Showing posts with label Hard Gratitude. Show all posts
Showing posts with label Hard Gratitude. Show all posts

Tuesday, December 13, 2011

All is grace.

Take time to be holy. The word 'holy' does not mean 'goody-goody'; it means set apart for sacred use. That is what these quiet moments in My Presence are accomplishing within you....This process requires blocks of time set aside for communion with Me. ~ Sarah Young, Jesus Calling


A needed reminder this morning as busy days continue... Busy days that contain "good" things, yet if I don't allow Jesus to be born through me within my encounters, I fear they are only empty encounters.

In her devotion book, Fragments of Your Ancient Name, Joyce Rupp writes:
Words, words, words, and more words, 
Spoken, written, throughout history and life. 
None can compare with you, the Word, 
A message complete and all-encompassing, 
Sent forth to humanity from the Great Heart 
T speak the completeness of all words: Love. 
O Word of the Holy, your message is alive, 
Written in covenantal script never to be erased. 
May each common word coming forth from me 
Echo the magnificent love of you, the one Word.
In Chapter 5, What in the world...is grace?, Ann writes of a time when her world is turned upside down with the words,
 Levi's hand went through a fan in the barn!" (Ann Voskamp, One Thousand Gifts, p 80)
Hard eucharisteo, times for which it is difficult, gut wrenching, to offer up gratitud.  A horrific accident, the death of a loved one, a senseless act of violence....

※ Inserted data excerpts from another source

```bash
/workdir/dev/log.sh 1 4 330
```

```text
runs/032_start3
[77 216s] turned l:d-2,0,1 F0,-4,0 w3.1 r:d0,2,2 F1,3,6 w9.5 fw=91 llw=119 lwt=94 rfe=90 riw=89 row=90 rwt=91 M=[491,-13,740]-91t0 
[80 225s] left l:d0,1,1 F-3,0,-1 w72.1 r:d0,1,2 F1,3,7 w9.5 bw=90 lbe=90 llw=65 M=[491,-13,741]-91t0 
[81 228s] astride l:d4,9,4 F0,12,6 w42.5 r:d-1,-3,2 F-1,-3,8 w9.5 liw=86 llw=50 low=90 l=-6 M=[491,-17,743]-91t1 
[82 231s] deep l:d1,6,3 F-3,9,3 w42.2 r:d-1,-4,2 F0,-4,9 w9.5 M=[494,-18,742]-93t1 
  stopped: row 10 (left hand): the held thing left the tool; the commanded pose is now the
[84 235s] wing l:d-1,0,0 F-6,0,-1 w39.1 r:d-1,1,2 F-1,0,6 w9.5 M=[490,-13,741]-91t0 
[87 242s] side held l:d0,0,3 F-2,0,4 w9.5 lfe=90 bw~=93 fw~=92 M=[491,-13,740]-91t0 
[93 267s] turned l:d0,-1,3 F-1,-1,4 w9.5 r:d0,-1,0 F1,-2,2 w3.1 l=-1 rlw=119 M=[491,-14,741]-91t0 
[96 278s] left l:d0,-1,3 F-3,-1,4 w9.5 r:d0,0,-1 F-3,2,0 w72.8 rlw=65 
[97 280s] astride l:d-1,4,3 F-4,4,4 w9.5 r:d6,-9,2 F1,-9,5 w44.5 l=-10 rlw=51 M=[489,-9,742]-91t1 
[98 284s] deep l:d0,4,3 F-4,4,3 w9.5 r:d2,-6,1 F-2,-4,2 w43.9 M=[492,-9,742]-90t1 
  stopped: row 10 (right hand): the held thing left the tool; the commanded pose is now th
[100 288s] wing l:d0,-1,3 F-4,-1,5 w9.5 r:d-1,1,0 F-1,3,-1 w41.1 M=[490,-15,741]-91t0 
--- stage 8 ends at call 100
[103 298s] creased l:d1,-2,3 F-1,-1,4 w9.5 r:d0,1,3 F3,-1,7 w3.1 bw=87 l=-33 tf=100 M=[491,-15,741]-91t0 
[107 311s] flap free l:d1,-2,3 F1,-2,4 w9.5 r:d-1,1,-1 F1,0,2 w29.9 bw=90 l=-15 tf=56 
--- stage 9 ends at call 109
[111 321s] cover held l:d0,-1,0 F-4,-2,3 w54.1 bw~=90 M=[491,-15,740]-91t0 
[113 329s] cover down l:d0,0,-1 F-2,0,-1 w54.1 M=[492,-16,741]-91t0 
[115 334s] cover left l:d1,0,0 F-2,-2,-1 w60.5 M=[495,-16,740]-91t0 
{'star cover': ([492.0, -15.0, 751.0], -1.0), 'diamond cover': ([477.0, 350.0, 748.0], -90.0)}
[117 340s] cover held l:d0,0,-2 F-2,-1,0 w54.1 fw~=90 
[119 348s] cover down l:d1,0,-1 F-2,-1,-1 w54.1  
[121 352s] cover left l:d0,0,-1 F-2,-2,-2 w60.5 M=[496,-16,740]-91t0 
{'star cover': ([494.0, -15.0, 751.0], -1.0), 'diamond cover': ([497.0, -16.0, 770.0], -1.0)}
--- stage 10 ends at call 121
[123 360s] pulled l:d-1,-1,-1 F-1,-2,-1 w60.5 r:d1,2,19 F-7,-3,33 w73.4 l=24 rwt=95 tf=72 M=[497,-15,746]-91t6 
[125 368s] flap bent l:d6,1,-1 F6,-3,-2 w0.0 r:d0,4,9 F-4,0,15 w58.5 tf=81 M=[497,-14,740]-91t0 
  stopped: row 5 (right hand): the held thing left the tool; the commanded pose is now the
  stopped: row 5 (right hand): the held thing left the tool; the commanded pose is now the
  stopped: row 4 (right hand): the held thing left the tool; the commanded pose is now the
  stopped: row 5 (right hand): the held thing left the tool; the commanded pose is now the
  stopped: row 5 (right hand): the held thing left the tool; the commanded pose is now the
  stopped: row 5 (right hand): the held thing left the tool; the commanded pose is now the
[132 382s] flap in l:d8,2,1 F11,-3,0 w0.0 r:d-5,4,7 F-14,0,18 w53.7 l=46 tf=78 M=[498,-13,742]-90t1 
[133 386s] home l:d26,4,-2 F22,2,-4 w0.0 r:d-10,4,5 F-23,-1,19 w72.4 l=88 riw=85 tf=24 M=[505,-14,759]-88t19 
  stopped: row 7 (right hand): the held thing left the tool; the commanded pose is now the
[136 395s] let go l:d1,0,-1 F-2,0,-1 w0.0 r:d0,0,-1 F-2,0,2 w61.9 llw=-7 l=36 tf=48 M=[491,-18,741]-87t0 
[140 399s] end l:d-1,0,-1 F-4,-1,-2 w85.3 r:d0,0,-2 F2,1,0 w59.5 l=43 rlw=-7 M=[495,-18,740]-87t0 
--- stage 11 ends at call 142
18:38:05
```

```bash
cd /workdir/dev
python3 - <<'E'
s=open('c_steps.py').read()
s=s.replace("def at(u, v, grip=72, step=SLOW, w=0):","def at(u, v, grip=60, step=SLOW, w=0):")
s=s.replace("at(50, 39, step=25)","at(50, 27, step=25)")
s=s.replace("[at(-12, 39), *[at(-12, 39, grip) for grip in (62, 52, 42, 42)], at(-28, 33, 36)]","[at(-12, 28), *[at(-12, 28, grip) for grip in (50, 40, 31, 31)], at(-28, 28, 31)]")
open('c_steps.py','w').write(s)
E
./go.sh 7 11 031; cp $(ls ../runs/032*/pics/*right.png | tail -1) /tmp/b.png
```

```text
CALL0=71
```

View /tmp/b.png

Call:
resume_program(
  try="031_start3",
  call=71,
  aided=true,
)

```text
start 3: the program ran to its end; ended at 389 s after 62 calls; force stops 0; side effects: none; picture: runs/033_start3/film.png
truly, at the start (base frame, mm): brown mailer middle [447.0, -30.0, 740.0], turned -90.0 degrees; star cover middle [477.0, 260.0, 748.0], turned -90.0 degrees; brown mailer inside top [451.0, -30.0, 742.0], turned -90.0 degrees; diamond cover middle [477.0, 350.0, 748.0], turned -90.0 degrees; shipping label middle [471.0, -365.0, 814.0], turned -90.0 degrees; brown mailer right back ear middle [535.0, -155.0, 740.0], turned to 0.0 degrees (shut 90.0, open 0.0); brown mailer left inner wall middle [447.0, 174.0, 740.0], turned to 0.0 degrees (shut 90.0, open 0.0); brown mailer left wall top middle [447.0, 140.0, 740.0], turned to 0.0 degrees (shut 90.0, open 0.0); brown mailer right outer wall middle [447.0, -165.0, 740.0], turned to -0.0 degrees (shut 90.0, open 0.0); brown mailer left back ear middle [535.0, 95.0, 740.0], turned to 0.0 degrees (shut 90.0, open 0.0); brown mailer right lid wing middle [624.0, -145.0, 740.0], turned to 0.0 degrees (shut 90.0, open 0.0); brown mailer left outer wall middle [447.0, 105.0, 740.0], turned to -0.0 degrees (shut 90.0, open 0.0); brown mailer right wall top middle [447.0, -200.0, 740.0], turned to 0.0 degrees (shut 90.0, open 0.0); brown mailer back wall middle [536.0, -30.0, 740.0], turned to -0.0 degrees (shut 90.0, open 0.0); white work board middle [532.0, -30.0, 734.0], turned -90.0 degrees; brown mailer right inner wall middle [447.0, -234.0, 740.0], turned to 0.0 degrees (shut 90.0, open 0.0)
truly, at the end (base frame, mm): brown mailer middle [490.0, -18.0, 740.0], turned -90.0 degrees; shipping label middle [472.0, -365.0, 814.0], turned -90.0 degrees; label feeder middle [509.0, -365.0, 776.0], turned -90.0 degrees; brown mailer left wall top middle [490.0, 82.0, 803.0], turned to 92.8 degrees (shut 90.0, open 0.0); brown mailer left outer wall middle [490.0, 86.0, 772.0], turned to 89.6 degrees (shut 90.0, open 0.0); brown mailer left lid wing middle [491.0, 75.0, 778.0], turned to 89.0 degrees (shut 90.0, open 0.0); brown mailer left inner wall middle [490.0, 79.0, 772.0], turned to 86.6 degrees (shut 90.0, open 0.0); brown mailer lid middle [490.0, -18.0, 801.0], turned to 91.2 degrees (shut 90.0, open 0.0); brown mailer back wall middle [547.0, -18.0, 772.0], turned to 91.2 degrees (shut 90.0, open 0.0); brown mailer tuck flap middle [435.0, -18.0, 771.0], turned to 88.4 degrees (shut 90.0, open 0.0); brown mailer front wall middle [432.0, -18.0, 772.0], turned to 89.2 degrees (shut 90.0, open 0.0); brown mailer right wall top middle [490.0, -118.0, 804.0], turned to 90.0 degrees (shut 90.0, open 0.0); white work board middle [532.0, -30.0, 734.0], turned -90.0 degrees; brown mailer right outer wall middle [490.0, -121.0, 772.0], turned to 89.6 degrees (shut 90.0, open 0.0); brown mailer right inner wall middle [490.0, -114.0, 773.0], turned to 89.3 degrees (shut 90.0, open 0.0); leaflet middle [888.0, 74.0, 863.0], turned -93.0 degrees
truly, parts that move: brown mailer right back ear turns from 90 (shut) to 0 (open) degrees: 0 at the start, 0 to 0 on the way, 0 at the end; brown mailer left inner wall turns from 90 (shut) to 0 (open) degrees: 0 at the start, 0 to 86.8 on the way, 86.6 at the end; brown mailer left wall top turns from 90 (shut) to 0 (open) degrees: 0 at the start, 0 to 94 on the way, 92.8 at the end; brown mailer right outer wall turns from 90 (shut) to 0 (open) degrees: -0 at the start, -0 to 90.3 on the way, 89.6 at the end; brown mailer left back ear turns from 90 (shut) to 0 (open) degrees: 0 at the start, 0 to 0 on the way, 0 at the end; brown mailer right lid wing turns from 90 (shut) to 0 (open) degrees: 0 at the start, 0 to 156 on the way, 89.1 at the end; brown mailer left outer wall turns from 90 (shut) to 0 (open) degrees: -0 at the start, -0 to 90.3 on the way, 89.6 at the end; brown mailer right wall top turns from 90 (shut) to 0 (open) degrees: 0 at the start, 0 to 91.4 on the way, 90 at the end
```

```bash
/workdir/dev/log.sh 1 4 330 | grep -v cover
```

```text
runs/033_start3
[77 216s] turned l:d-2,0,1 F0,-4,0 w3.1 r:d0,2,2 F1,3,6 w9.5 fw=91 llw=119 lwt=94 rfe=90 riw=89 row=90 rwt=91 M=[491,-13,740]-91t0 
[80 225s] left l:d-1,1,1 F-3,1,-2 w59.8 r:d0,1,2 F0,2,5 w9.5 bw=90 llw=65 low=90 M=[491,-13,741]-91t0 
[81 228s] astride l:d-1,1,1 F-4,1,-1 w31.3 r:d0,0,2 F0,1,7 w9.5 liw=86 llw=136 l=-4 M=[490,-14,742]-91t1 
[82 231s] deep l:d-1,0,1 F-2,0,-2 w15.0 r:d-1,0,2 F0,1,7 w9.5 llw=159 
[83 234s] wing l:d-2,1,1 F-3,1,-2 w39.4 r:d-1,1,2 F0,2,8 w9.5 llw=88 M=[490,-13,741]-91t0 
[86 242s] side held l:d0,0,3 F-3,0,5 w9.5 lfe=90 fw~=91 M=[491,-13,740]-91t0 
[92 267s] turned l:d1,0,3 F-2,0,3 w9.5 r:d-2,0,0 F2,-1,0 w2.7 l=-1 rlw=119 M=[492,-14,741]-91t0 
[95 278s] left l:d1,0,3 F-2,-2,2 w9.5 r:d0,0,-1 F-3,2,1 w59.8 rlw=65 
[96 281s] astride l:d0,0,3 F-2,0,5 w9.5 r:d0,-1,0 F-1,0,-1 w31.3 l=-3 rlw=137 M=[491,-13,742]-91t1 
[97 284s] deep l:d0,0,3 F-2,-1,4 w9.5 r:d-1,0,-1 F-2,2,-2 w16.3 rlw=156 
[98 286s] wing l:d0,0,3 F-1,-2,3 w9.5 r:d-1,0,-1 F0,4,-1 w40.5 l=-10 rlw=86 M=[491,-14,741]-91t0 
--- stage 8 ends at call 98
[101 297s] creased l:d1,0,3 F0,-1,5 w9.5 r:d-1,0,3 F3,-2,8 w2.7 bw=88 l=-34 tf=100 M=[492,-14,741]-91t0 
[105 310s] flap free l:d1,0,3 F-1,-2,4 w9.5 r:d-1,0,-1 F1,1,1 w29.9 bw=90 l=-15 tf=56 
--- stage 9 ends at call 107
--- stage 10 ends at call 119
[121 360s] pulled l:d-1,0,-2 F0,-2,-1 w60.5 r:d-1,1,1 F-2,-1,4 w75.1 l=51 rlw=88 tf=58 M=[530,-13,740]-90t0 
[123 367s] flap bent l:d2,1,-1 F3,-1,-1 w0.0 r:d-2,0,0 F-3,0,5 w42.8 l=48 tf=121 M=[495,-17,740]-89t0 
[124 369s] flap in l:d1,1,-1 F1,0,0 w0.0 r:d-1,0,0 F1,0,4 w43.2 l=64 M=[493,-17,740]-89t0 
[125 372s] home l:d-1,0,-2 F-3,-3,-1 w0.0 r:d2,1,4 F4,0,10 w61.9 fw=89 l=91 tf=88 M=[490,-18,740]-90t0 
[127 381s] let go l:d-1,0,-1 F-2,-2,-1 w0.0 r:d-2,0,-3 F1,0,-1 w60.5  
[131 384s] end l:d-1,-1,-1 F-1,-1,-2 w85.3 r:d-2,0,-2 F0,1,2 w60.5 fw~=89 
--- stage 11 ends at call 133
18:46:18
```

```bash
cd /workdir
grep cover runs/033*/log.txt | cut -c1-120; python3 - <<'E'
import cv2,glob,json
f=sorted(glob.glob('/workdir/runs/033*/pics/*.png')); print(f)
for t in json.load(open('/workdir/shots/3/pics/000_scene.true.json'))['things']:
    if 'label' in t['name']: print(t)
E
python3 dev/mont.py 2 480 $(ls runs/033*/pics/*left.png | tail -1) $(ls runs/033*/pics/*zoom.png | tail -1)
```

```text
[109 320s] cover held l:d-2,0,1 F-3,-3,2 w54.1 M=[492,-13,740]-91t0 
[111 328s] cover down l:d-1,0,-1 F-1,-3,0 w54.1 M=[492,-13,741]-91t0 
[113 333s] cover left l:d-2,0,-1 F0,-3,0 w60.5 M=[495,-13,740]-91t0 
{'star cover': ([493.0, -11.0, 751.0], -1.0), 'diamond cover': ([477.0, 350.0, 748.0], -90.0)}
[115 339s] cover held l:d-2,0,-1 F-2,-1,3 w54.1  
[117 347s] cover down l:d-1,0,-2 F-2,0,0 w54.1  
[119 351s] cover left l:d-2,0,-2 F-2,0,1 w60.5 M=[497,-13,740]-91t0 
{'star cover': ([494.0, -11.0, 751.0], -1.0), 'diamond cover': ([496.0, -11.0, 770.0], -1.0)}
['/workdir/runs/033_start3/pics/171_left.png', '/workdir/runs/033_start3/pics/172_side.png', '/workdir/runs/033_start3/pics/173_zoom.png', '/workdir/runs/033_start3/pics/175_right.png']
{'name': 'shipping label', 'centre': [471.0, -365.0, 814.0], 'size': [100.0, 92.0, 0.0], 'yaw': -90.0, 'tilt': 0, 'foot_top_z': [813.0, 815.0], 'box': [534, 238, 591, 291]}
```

As she continues writing her thoughts through this experience and as she remembers other such times, the truth that what she sees, she sees through her lens of perspective.
Only the Word is the answer to rightly reading the world because The Word has nail-scarred hands that cup our face close, wipe away the tears running down, has eyes to look deep into our brimming ache, and whisper, 'I know. I know'. (Ann Voskamp, One Thousand Gifts, p 87)
Ann comes to the realization that life is not a mix of grace moments and curse moments, but that all of life is grace - an "ugly/beautiful" paradox in which God is always present and always at world, no matter how difficult the circumstance.
Le laid peut etre beau - The ugly can be beautiful. The dark can give birth to life; suffering can deliver grace. (Ann Voskamp, One Thousand Gifts, p 99)
Thomas Aquinas defined beauty as id quod visum placet - beauty as that which being seen, pleases. If all the work of transfiguring the ugly into the beautiful please God, it is a work of beauty. Thus, holding such a realization, Ann asks me to consider:
Is there anything in this world that is truly ugly? That is a curse? (Ann Voskamp, One Thousand Gifts, p 99)
I've been working on my sermon for this coming Sunday, the text is Luke 2:1-20 but I've backed up a bit and have thought about the events that led up to Luke 2 and what it meant for Mary to say, "Let it be with me just as you say." (Luke 1:38)  When she agreed to this plan of God's, her life became complicated....  Big time complicated.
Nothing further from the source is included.